Researchers said the findings underscore the importance of safe prescribing practices and may help inform future efforts to standardize opioid prescribing after pediatric surgery.
"Although opioids can be an important component of pain management after surgery, children are uniquely vulnerable to opioid-related harms, and research shows that surgery is often their first exposure to opioids," said first author Anoosha Moturu, MD, MS, a fourth-year general surgery resident at Stanford Medicine and former clinical scholar at the American College of Surgeons (ACS). "Understanding current prescribing patterns is an important step toward ensuring each prescription is intentional, appropriate and as safe as possible."
Rates of opioid overdose have increased sharply since 2000, including among children and teenagers, and remain a public health concern. Yet few pediatric surgery guidelines exist to help clinicians determine when opioids are needed after surgery and how much medication should be prescribed.
Researchers analyzed opioid prescribing after pediatric surgery using data from the American College of Surgeons (ACS) National Surgical Quality Improvement Program–Pediatric (NSQIP-Pediatric) and the Pediatric Health Information System. The study included nearly 143,000 operations performed at 157 U.S. hospitals in 2023.
Study results
Among 142,748 pediatric surgery patients:
- Thirty-one percent received an opioid prescription at discharge.

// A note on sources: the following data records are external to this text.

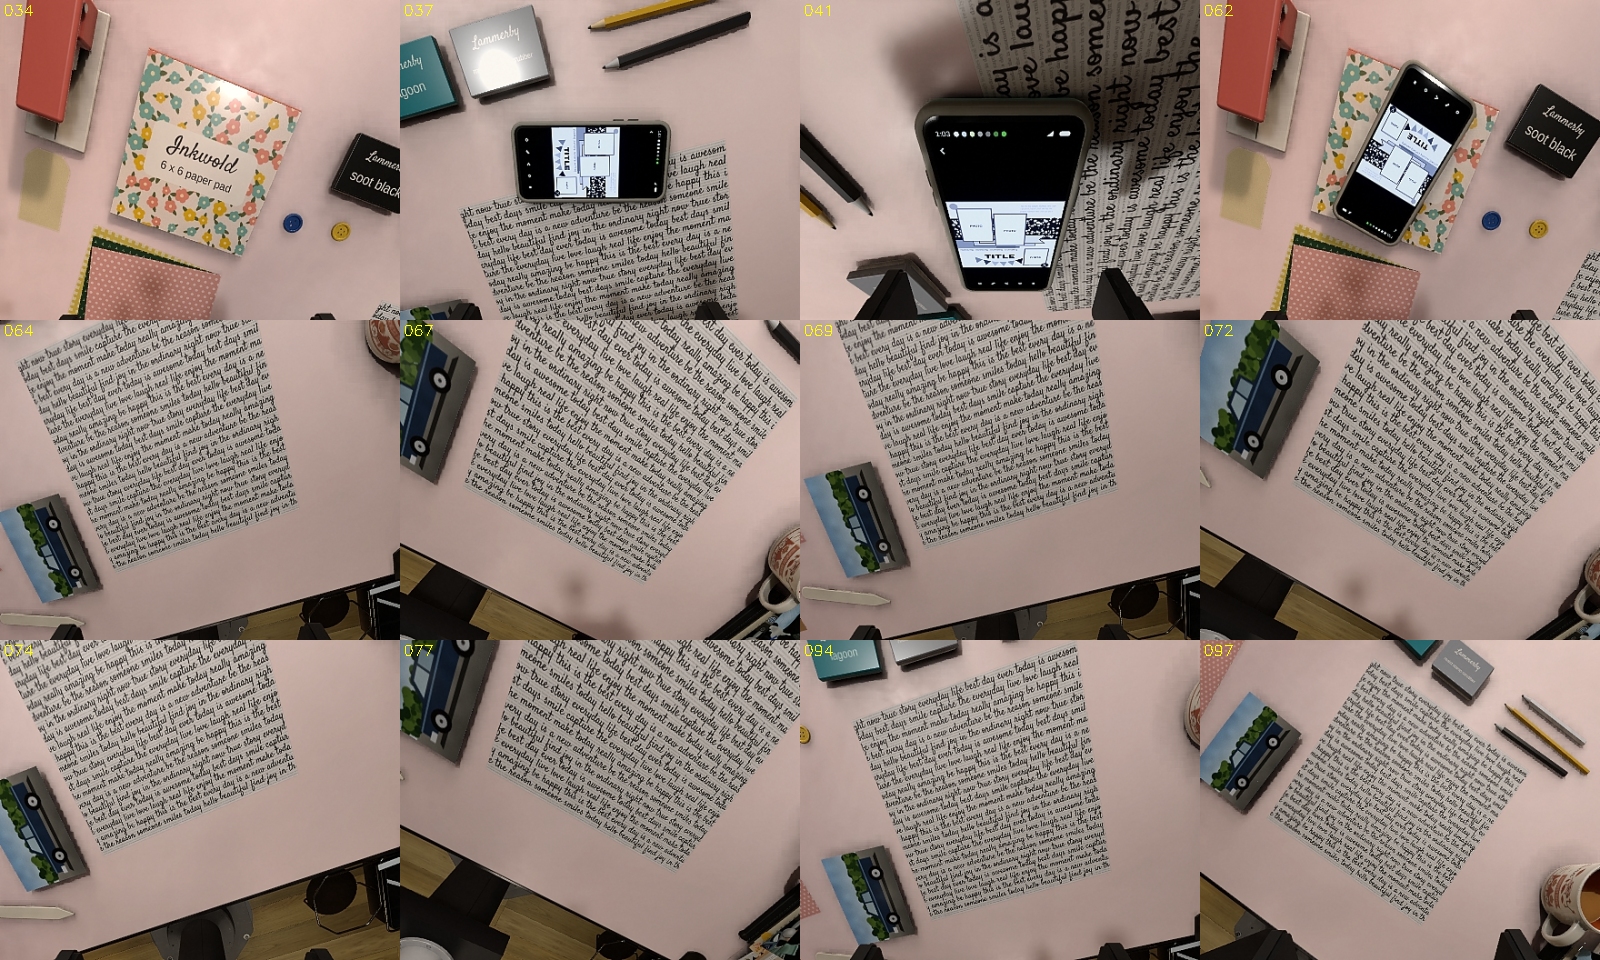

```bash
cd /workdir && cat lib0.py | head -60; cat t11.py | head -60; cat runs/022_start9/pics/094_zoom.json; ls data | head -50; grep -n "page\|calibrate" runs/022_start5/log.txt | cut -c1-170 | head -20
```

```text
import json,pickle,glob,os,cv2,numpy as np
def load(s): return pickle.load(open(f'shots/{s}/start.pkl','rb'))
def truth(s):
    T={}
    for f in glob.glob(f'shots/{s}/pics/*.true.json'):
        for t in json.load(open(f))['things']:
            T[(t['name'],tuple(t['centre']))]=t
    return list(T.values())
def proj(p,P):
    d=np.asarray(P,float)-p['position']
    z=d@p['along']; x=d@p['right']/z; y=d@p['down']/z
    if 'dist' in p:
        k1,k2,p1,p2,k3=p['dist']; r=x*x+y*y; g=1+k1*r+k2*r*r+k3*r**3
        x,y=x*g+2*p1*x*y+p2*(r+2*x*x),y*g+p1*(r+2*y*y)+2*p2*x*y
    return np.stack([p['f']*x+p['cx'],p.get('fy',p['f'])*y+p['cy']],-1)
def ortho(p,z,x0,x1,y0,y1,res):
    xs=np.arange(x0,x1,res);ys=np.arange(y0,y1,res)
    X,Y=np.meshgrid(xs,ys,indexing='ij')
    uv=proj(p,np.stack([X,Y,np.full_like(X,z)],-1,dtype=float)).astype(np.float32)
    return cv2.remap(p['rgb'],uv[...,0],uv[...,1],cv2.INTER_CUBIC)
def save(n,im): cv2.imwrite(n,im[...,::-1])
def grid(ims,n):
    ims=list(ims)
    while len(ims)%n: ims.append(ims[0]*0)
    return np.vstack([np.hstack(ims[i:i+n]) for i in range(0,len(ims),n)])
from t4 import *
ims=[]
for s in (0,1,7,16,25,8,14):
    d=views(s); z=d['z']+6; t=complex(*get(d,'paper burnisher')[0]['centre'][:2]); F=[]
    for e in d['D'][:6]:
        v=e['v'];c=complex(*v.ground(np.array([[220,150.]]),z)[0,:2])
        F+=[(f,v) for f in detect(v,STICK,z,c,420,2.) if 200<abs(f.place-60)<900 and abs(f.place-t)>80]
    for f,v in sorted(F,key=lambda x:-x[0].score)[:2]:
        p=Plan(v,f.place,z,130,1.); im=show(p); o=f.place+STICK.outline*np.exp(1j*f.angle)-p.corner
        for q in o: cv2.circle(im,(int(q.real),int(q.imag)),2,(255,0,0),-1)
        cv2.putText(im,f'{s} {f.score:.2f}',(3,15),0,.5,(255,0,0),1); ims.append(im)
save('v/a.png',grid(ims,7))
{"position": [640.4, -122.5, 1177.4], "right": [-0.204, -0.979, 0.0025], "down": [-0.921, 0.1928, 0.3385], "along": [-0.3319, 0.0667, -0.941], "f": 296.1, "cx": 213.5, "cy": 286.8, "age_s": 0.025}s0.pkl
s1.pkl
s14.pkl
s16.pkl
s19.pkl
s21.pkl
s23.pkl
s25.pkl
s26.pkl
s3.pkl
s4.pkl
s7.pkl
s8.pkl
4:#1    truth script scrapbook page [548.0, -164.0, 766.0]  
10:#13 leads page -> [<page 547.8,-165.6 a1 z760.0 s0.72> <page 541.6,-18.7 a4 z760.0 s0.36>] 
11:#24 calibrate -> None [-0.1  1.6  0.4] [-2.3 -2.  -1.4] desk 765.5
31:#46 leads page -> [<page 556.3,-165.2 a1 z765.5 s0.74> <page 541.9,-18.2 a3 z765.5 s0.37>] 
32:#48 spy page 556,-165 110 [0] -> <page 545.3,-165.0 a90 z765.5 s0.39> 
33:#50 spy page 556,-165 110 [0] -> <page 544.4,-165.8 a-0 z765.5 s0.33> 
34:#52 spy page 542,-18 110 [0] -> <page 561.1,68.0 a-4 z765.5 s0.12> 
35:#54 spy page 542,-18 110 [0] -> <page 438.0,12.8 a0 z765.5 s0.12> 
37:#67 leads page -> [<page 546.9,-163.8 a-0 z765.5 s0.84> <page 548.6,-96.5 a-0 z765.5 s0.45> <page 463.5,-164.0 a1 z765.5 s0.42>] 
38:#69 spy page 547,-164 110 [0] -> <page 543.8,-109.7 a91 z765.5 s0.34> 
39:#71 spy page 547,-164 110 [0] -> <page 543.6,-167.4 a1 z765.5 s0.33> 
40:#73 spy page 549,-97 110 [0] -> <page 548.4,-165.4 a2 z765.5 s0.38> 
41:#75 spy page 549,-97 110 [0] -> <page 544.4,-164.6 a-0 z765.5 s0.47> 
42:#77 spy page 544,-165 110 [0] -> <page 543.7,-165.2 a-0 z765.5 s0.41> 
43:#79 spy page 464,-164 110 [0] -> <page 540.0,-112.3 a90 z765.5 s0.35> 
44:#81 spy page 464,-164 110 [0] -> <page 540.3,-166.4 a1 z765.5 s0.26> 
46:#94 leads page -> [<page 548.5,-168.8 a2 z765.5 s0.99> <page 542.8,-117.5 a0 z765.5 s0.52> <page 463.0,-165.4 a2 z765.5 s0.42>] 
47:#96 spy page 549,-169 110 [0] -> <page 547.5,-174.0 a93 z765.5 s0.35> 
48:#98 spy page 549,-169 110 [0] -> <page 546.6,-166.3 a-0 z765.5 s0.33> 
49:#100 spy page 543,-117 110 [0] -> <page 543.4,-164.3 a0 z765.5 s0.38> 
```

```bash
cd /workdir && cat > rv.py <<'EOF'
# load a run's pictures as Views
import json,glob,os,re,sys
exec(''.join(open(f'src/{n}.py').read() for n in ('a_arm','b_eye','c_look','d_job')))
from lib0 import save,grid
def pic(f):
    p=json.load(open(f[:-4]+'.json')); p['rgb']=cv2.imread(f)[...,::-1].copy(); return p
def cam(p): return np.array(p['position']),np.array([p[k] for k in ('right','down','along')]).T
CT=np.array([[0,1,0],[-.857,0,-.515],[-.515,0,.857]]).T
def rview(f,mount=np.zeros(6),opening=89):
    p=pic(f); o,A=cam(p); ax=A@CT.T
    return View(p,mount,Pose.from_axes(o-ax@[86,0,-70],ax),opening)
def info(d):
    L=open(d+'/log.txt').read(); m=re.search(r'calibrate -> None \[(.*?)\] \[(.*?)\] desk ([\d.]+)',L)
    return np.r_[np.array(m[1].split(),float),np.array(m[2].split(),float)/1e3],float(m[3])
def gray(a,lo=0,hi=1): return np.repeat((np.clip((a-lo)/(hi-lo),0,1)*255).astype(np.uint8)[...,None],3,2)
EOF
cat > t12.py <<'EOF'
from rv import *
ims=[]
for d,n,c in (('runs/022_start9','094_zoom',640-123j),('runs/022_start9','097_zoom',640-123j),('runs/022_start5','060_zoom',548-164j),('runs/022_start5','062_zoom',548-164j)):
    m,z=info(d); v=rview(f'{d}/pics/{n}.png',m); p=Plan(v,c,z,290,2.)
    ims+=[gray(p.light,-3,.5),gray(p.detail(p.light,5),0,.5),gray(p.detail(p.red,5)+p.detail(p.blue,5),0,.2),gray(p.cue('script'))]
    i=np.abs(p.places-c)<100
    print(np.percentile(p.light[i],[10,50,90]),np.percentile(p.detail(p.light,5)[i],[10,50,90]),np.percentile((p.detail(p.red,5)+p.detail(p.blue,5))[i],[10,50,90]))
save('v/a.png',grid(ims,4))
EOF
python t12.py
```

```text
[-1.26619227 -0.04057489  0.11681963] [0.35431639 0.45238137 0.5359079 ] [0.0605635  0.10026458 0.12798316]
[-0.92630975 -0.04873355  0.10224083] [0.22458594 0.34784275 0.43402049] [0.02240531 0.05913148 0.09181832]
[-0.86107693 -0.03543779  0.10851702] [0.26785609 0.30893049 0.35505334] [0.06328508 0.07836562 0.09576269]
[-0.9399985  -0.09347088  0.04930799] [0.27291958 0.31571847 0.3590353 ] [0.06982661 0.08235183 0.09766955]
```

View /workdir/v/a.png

- Prescribing rates varied substantially by procedure type. Children were most likely to be prescribed opioids after chest wall surgery (82%), lower-extremity procedures (78%) and spine surgery (77%). Appendectomy (5.4%) and airway procedures (4.3%) had some of the lowest opioid prescribing rates.
- Fracture repairs, spine surgeries, lower-extremity procedures and reconstructive operations accounted for nearly half of all opioid prescriptions in the study after accounting for procedural volume.
- The researchers also observed substantial variation in prescribing practices across hospitals for several types of surgical procedures, particularly for otology, craniofacial and cleft lip-palate procedures.
"Children are receiving very different pain-management approaches depending on where they are treated and the type of surgery they undergo," Moturu said. "While variation does not necessarily mean one approach is better than another, it raises important questions about how to promote more consistent, evidence-based postoperative pain management."
The findings may help identify procedures where opioid prescribing can be reduced or avoided, particularly those with consistently low prescribing rates, the authors said. Procedures with high or highly variable prescribing rates may represent opportunities to expand alternative pain-management strategies and reduce variation in care across hospitals.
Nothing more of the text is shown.